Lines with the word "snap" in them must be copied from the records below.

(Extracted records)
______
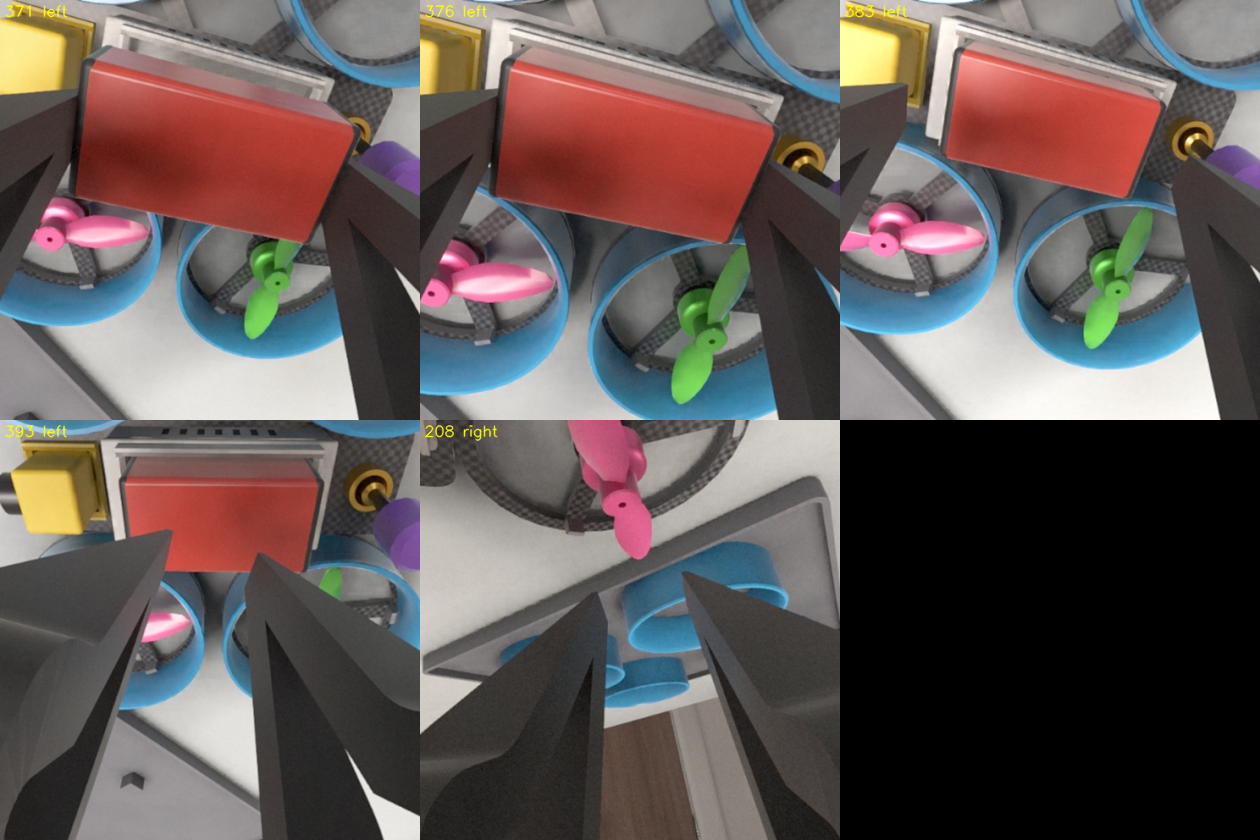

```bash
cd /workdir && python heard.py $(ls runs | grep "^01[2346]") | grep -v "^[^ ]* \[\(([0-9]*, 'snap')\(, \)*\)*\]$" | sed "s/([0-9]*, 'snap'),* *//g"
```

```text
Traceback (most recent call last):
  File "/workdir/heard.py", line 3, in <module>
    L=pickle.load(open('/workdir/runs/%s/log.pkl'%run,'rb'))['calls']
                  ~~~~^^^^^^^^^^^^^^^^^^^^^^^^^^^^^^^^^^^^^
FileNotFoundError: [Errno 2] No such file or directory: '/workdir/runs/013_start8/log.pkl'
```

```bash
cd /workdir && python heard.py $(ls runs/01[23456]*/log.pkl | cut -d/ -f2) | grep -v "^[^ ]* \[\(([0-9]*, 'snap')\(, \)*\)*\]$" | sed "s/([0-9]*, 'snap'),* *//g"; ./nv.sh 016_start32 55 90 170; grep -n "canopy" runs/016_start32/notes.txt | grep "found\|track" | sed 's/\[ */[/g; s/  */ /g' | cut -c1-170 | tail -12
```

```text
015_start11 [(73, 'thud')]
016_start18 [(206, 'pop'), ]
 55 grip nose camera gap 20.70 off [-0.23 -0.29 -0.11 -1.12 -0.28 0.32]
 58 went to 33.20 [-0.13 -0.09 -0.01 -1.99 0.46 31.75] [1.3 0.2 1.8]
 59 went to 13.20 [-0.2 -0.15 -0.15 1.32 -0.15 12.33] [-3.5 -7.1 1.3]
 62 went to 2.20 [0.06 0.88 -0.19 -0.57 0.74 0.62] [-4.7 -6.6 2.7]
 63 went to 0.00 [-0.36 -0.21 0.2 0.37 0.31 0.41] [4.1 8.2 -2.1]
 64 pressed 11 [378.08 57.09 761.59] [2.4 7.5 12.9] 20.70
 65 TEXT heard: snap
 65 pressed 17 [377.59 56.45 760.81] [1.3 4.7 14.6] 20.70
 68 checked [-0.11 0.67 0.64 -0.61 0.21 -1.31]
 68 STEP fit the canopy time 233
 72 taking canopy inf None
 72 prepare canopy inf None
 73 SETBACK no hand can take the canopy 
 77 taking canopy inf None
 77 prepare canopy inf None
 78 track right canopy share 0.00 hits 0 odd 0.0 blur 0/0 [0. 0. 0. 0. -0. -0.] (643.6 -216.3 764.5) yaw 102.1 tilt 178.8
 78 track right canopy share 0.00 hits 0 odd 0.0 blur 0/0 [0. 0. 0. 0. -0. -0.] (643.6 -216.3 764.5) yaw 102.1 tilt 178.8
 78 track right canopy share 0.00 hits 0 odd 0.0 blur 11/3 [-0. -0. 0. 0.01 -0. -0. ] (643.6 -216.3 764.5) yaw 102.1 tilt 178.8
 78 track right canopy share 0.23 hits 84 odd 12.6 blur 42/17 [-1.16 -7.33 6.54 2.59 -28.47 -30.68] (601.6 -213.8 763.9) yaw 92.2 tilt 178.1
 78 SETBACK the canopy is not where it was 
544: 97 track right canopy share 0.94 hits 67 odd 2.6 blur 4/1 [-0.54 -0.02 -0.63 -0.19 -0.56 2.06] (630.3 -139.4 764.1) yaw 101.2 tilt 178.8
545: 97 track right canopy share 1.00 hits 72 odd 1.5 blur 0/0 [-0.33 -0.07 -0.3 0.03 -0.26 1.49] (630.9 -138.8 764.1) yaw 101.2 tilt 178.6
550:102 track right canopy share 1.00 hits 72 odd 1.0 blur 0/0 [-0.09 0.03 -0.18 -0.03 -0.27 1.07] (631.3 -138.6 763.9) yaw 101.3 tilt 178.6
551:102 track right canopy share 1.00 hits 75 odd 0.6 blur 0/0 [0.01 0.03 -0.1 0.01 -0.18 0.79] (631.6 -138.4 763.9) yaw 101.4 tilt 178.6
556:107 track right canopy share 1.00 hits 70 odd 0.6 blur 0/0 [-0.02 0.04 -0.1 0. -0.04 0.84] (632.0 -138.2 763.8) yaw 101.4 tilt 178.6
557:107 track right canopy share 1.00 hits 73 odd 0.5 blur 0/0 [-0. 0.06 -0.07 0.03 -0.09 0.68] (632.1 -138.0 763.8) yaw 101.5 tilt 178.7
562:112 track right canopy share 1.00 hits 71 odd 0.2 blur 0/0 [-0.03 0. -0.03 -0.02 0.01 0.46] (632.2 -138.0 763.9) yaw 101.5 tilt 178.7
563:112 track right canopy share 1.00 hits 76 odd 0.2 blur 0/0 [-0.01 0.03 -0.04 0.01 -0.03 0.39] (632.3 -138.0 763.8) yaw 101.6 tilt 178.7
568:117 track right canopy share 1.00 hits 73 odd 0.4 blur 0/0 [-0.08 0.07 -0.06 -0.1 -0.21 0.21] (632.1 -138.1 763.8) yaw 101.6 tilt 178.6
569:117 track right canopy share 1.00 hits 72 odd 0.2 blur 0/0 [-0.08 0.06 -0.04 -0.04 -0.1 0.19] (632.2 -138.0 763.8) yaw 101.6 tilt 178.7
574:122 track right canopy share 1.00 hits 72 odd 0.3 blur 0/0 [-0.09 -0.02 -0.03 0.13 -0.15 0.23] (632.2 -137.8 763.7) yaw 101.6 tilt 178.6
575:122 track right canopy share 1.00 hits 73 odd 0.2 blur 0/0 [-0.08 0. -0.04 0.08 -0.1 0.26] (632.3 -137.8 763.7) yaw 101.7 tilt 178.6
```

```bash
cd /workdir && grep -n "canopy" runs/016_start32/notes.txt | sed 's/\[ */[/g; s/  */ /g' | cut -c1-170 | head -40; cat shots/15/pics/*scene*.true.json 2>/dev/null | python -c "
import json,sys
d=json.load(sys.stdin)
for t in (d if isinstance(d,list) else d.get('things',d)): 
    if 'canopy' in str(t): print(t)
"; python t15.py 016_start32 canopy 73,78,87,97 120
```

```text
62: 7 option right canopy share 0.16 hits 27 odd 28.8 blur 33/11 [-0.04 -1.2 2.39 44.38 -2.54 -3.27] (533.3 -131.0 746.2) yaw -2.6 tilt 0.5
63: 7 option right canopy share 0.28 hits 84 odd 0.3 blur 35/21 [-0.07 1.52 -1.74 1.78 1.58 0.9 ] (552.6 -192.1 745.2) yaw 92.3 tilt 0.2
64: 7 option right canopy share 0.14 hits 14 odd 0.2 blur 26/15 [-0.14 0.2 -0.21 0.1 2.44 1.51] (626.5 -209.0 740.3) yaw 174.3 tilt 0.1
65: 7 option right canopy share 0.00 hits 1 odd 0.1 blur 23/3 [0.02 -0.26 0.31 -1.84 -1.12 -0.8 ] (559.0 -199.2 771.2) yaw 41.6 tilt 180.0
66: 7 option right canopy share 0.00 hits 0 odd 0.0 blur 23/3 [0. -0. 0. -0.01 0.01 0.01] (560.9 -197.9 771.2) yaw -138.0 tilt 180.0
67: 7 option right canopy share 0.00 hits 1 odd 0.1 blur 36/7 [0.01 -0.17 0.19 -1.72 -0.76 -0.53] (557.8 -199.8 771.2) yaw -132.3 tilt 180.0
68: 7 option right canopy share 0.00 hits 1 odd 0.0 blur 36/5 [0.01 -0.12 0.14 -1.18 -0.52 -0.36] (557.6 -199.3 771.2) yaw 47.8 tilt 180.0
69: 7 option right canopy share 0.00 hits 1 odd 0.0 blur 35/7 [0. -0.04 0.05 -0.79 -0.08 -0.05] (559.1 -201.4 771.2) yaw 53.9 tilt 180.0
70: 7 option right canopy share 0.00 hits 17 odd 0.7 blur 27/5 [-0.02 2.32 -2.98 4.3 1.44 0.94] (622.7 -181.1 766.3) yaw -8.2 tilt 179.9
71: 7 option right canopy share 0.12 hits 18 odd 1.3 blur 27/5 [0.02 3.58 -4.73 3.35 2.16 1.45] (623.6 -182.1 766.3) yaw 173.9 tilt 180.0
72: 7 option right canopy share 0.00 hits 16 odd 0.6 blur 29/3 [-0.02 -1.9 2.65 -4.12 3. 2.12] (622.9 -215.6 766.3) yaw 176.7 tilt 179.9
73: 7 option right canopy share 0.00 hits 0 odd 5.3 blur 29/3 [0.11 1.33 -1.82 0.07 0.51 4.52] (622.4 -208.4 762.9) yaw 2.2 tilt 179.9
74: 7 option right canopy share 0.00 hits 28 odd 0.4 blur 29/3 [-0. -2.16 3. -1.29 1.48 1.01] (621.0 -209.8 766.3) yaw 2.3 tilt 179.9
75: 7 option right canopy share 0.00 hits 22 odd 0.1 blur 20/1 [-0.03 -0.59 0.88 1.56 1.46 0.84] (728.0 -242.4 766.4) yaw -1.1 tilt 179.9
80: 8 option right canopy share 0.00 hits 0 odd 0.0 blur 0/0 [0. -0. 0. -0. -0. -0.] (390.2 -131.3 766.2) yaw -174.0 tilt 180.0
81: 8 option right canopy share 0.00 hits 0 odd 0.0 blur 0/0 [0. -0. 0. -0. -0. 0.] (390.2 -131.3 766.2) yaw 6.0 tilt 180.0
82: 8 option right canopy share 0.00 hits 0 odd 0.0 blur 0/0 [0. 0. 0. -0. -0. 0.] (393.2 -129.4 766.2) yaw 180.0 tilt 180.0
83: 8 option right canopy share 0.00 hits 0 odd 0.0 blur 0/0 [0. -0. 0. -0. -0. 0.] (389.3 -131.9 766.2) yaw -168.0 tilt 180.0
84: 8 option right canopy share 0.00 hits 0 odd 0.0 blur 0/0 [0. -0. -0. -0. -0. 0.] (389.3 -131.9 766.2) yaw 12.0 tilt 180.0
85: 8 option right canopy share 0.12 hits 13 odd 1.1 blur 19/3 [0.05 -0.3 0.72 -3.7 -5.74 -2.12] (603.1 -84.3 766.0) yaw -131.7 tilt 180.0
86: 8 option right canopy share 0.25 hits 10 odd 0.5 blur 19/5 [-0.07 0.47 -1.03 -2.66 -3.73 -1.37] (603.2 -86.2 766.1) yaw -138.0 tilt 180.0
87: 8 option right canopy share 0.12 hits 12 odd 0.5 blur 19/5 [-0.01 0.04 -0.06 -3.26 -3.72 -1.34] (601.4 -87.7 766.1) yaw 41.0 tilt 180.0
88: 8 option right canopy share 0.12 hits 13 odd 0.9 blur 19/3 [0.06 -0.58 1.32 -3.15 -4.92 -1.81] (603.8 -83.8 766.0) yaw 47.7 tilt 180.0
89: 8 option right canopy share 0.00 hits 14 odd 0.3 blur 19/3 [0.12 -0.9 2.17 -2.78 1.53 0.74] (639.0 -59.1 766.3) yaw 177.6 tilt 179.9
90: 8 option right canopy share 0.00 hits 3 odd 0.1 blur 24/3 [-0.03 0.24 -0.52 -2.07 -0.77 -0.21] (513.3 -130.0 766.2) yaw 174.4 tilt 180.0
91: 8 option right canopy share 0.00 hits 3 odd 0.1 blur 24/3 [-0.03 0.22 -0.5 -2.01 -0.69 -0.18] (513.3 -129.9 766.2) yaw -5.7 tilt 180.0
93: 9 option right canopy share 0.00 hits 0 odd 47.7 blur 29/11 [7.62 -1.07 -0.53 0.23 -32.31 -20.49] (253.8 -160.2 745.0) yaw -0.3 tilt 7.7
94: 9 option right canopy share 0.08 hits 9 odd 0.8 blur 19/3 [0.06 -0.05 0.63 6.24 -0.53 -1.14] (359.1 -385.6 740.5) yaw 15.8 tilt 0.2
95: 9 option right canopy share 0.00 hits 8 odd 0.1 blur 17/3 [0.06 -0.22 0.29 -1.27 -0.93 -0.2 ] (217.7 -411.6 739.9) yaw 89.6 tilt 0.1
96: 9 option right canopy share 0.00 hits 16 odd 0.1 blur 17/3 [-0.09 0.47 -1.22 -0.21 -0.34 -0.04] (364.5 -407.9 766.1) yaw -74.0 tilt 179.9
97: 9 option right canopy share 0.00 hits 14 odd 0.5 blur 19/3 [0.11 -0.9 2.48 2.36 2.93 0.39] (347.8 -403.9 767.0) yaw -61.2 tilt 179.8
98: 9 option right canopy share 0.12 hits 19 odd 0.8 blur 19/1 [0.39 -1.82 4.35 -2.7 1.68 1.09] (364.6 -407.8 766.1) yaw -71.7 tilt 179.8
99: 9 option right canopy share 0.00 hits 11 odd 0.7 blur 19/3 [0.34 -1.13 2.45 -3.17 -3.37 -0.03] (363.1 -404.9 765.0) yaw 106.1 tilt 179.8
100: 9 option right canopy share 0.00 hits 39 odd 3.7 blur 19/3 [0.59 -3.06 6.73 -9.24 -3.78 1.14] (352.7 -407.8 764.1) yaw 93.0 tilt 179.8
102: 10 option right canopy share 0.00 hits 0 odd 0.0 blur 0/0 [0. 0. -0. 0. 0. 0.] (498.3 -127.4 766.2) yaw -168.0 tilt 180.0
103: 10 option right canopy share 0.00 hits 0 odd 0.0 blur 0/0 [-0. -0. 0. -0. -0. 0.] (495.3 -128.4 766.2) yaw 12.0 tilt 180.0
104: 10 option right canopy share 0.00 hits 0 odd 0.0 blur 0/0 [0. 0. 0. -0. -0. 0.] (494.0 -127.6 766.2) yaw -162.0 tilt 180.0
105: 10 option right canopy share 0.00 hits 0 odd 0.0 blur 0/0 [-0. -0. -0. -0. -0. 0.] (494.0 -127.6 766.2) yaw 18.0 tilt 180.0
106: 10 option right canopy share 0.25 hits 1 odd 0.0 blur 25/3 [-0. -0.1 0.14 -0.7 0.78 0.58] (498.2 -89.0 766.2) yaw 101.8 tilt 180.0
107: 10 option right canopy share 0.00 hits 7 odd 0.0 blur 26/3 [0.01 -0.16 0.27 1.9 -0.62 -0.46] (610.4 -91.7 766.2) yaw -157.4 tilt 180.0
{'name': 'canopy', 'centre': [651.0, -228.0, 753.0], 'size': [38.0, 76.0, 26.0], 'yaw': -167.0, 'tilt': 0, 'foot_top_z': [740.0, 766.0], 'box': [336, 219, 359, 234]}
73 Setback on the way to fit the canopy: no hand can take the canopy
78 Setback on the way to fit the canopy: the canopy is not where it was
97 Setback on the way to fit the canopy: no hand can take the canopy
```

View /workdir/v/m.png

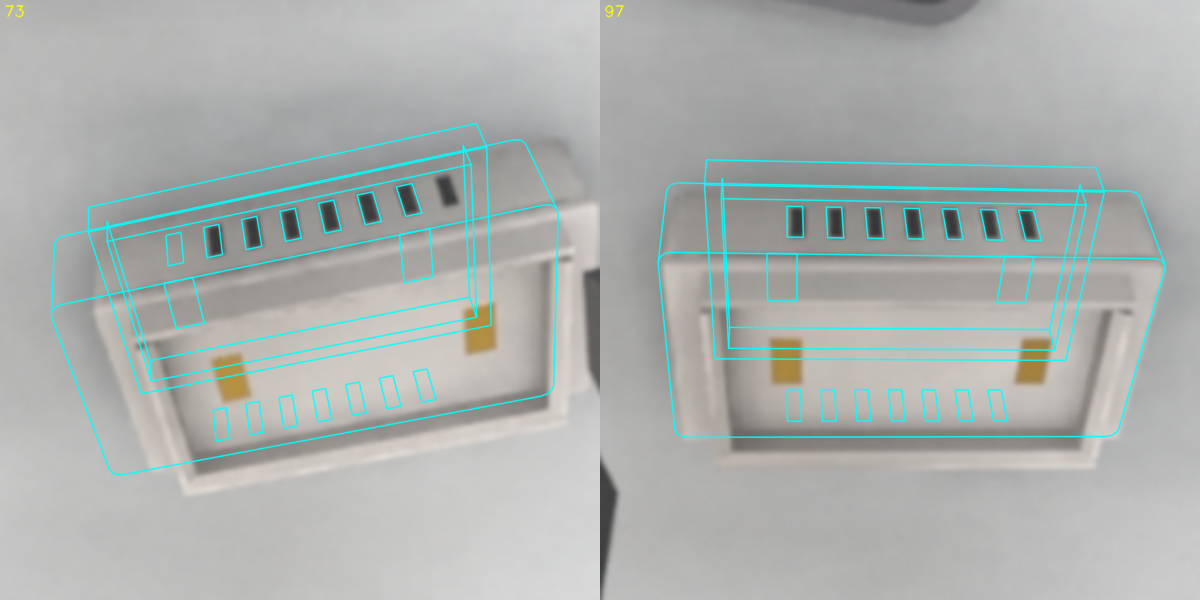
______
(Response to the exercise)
cd /workdir && python heard.py $(ls runs | grep "^01[2346]") | grep -v "^[^ ]* \[\(([0-9]*, 'snap')\(, \)*\)*\]$" | sed "s/([0-9]*, 'snap'),* *//g"
cd /workdir && python heard.py $(ls runs/01[23456]*/log.pkl | cut -d/ -f2) | grep -v "^[^ ]* \[\(([0-9]*, 'snap')\(, \)*\)*\]$" | sed "s/([0-9]*, 'snap'),* *//g"; ./nv.sh 016_start32 55 90 170; grep -n "canopy" runs/016_start32/notes.txt | grep "found\|track" | sed 's/\[ */[/g; s/  */ /g' | cut -c1-170 | tail -12
 65 TEXT heard: snap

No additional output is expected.